Sunday, March 13, 2016

When to Show, When to Tell

Image by Bonnybbx via Pixabay
I have a problem. I am an opinionated fat head which means, anytime I try to show, not tell, in my manuscript, I end up going on some kind of tangent. 

I get the reasoning behind show not tell, you need to draw the reader in, let them feel what you feel, let them taste what you taste, but then I run into the problem of length. Anytime you try to show, not tell, your paragraph ends up so much longer than when it started. 

Eating pizza for example. Instead of saying:

"OMG! This pizza is freaking awesome," she said as she licked sauce off her chin, checking over her shoulder to make sure she was alone.  The pizza wasn't part of her new diet, but at that moment, she didn't care.

You're meant to draw the reader in right?

So you say...

The smell hit her first, the rich smokey barbecue scent, the slow cooked pork oozing garlic, chili and paprika onto the perfectly cooked dough base, the juices fusing with the grilled moist chicken and thinly sliced steak, the mushrooms and onions covered in golden cheese. 

Her food deprived stomach clenched, her head dizzy, almost delirious with hunger.
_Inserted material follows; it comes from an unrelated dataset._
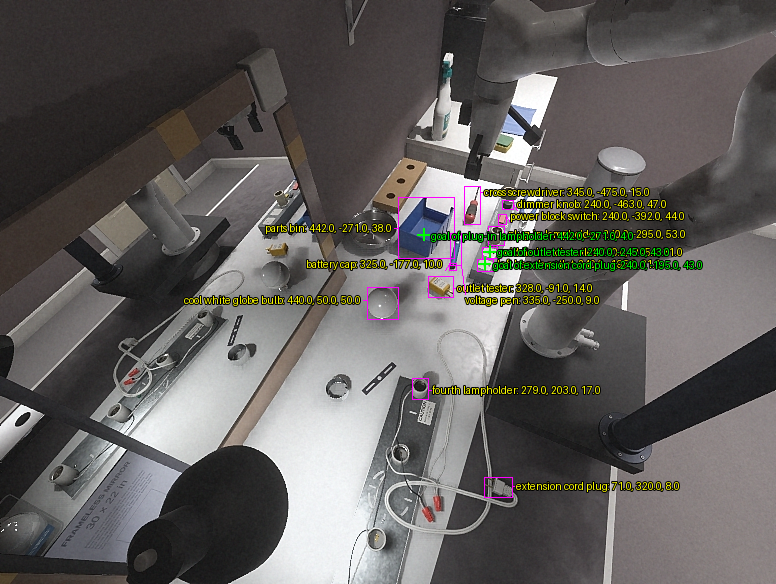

With her mouth watering, she crept into the kitchen, the pizza laying unguarded on the table, enticing her, calling her, tempting her. 

"Screw it," Tara practically pounced on the pizza, grabbing the largest piece she could find. 

An explosion of flavors erupted in her mouth, the cheese, the meat, the sauce, the mushrooms and onions...

"OMG! This pizza is freaking awesome," Tara said as she licked the smokey sauce off her chin. 

"Hey!"

Tara froze, and slowly turned, the evidence still dripping sauce down her arm. Her partner Rex stood in the doorway, a frown creasing his brow, a smile playing on his lips. 

"That's not diet food!" Rex laughed. 


Image by PublicDomainImages via Pixabay
Great, now I want pizza. That's not so strange though, I always want pizza. Anyway, back to the topic. 

You can see the difference right? Telling takes up one small paragraph, showing takes up 9!! 9!! If I do this throughout the manuscript, my book is going to be massive! It's already around the 90,000 mark.

So how do you decide what to show, and what to tell?

Well, I found a few rules, but one seemed to stick in my mind.

Show in significant scenes, or when you want the reader to remember something in particular, this is where you need them to be entranced, hanging off your every word, but if you show throughout the entire novel, your reader is going to be overwhelmed and exhausted. 

Telling between important scenes will move the story along faster, help transition the reader from scene to scene, and provide the reader with the information you want them to retain. 

I'm not saying it's easy, because it's not. I'm re-writing large portions of my manuscript to show not tell, and I can tell you now, it's exhausting, although, in the long run it'll be worth it. 

So don't stop telling, just show too.